Ge Q-M, Dong Y, Su Q
Department of Endocrinology, Xinhua Hospital, Shanghai Jiaotong University School of Medicine, Shanghai, China.
Cell Mol Biol (Noisy-le-grand). 2010 Feb 9;56 Suppl:OL1231-8.
To explore the mechanism of oxidative stress induced by glucose and advanced glycation end products (AGEs) in MIN6 cells. The MIN6 cells were exposed to various concentrations of glucose or AGEs for some time, MTT assay was used to evaluate the cell viability, reactive oxygen species (ROS) was monitored using intracellular ROS capture Dihydroethidium (DHE) and dihydrorhodamine123 (DHR123). The signal was quantified using flow cytometry by measuring the mean fluorescent intensity (MFI). The NADPH oxidase activity was measured by chemiluminescence with lucigenin. Treatment of high glucose or AGEs decreased cell viability in a dose- and time- dependent fashion. Exposure of MIN6 cells to high glucose or AGEs significantly increased intracellular ROS production in a concentration- and time- dependent manner. In parallel with the results of ROS production, the NADPH oxidase in MIN6 cells was activated due to increased glucose or AGEs concentration. High glucose and AGEs stimulated ROS production via the activation of NADPH oxidase. The oxidative stress may consequently impair pancreatic beta-cell function and contribute to diabetes mellitus as a result.

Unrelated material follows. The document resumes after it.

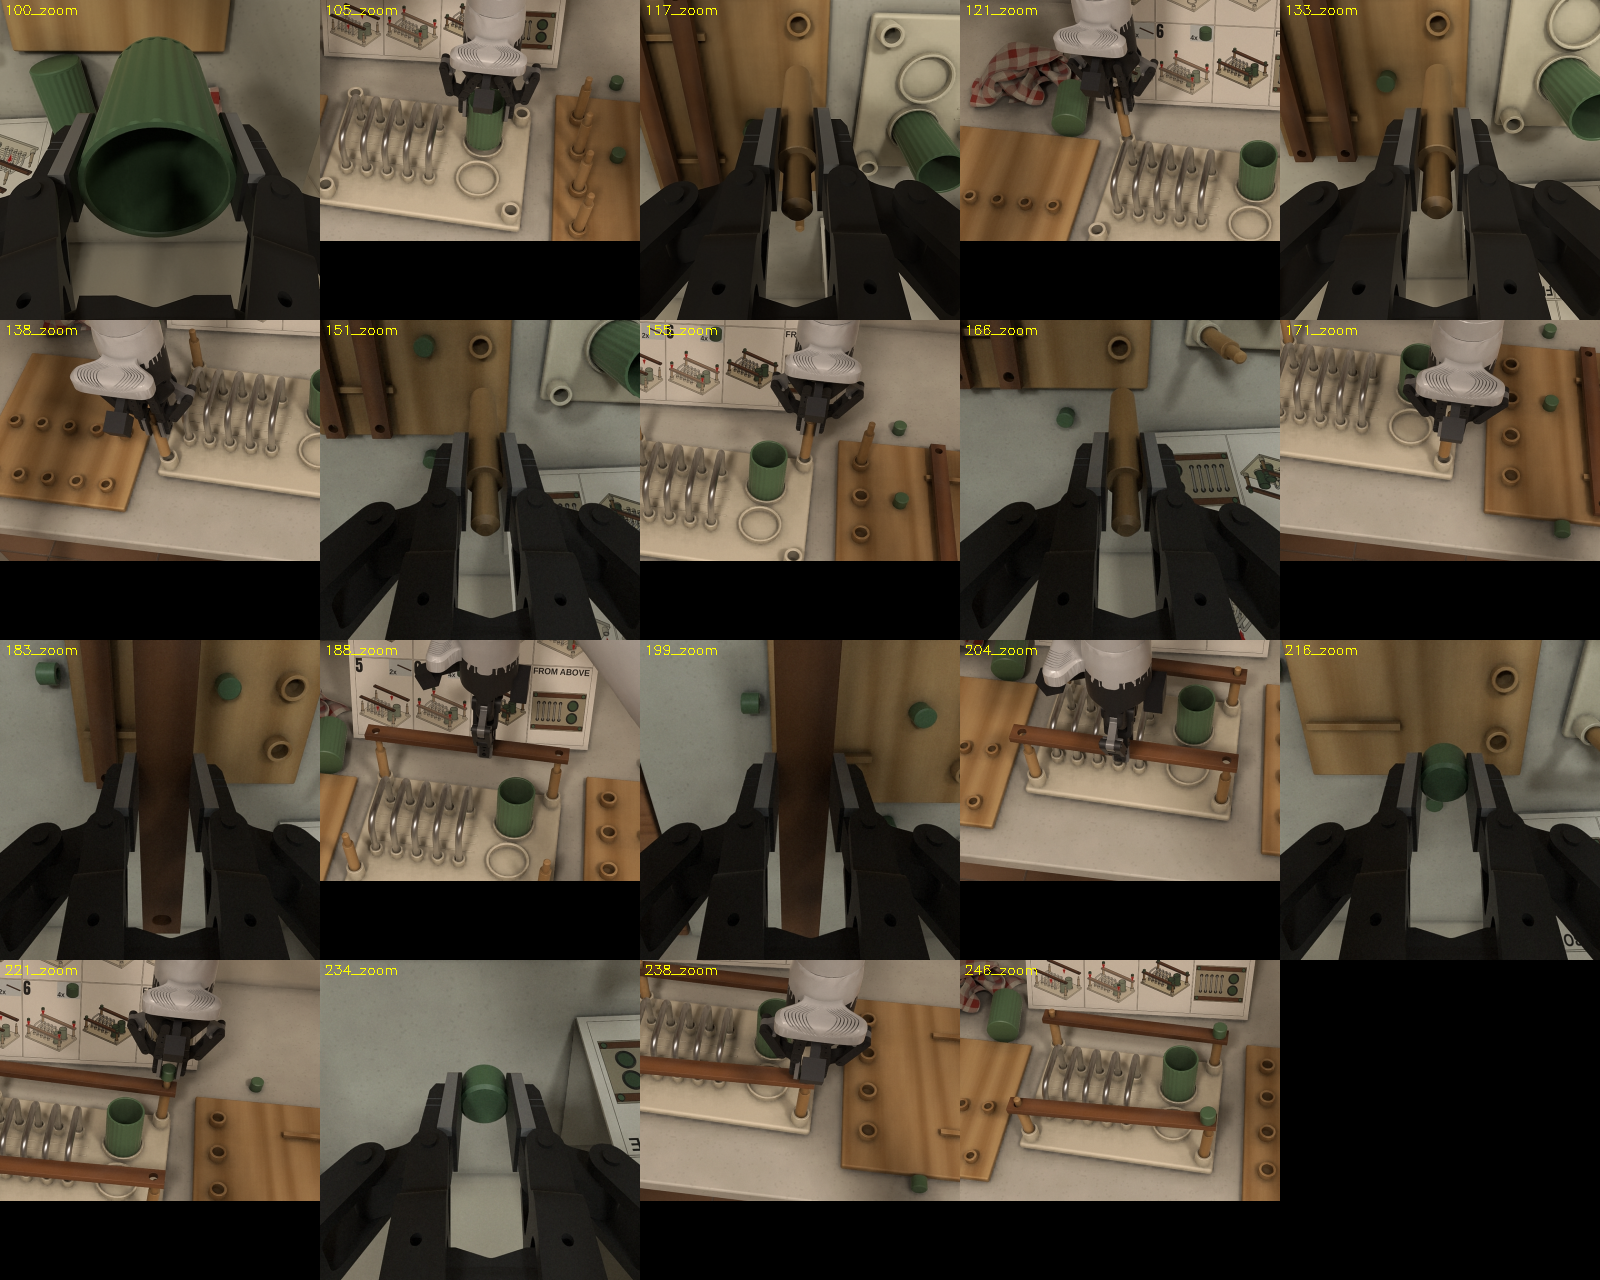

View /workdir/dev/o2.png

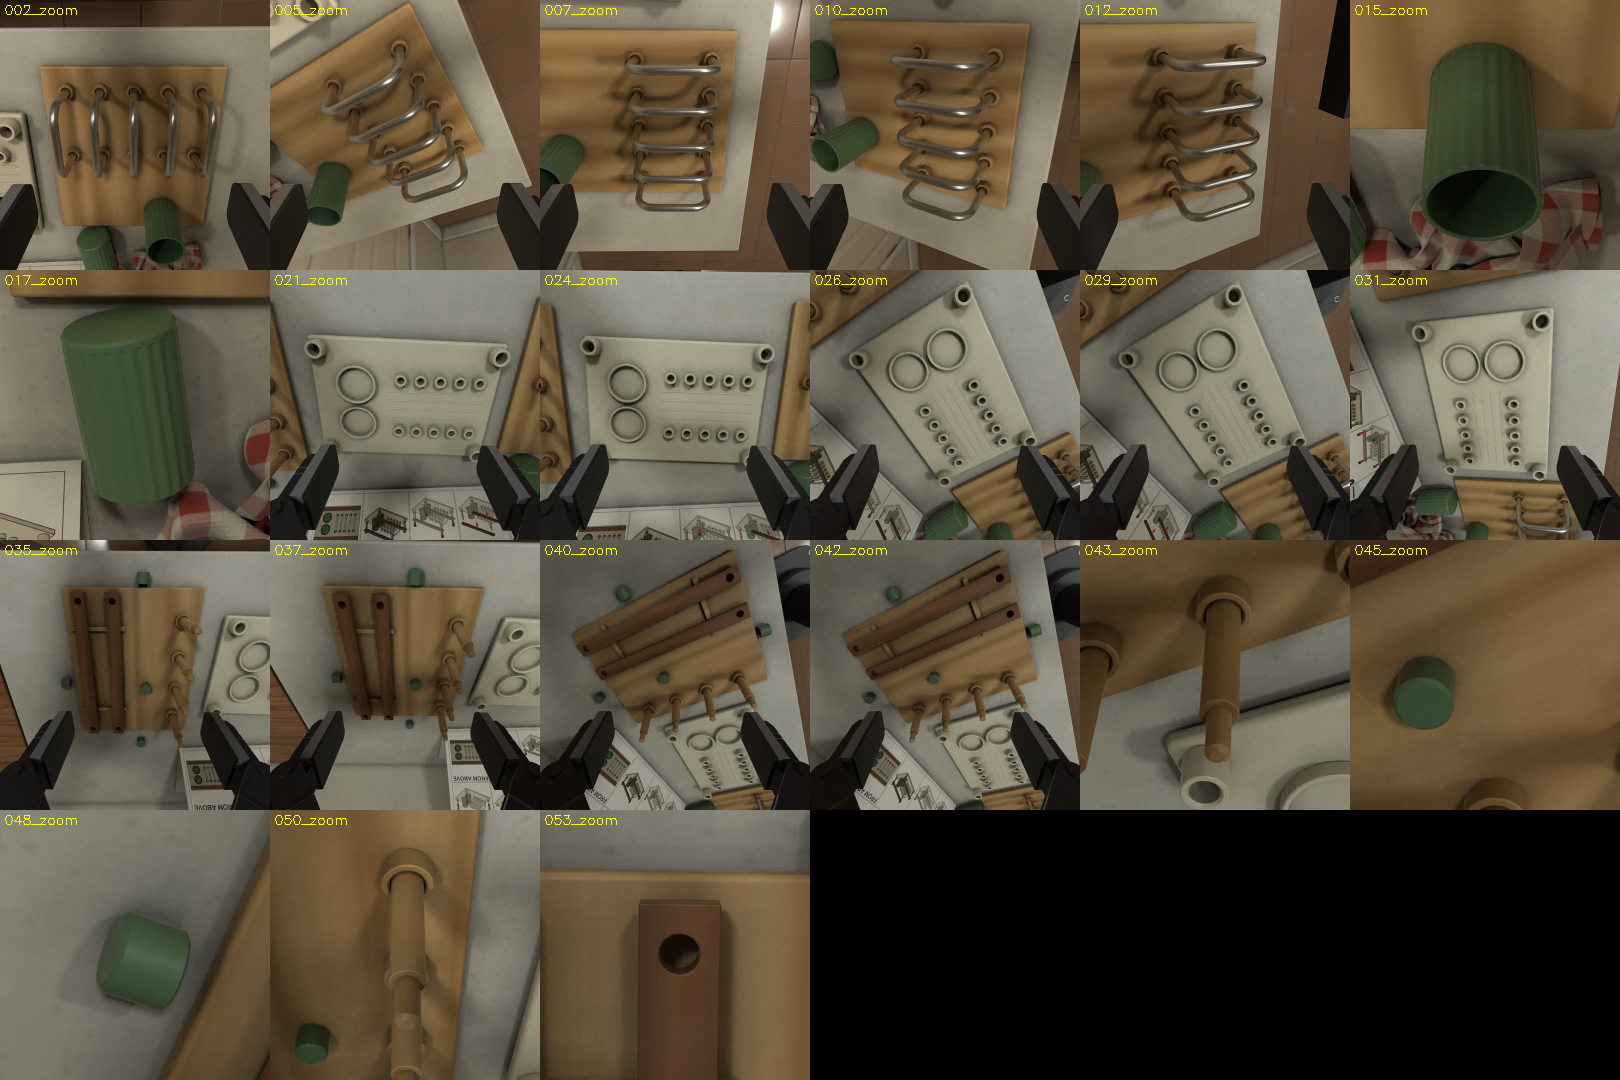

探讨葡萄糖和晚期糖基化终产物(AGEs)诱导MIN6细胞氧化应激的机制。将MIN6细胞暴露于不同浓度的葡萄糖或AGEs一段时间,采用MTT法评估细胞活力,使用细胞内活性氧捕获剂二氢乙锭(DHE)和二氢罗丹明123(DHR123)监测活性氧(ROS)。通过测量平均荧光强度(MFI),使用流式细胞术对信号进行定量。用光泽精通过化学发光法测量NADPH氧化酶活性。高糖或AGEs处理以剂量和时间依赖性方式降低细胞活力。将MIN6细胞暴露于高糖或AGEs会以浓度和时间依赖性方式显著增加细胞内ROS的产生。与ROS产生的结果一致,由于葡萄糖或AGEs浓度增加,MIN6细胞中的NADPH氧化酶被激活。高糖和AGEs通过激活NADPH氧化酶刺激ROS产生。氧化应激可能因此损害胰腺β细胞功能,并导致糖尿病。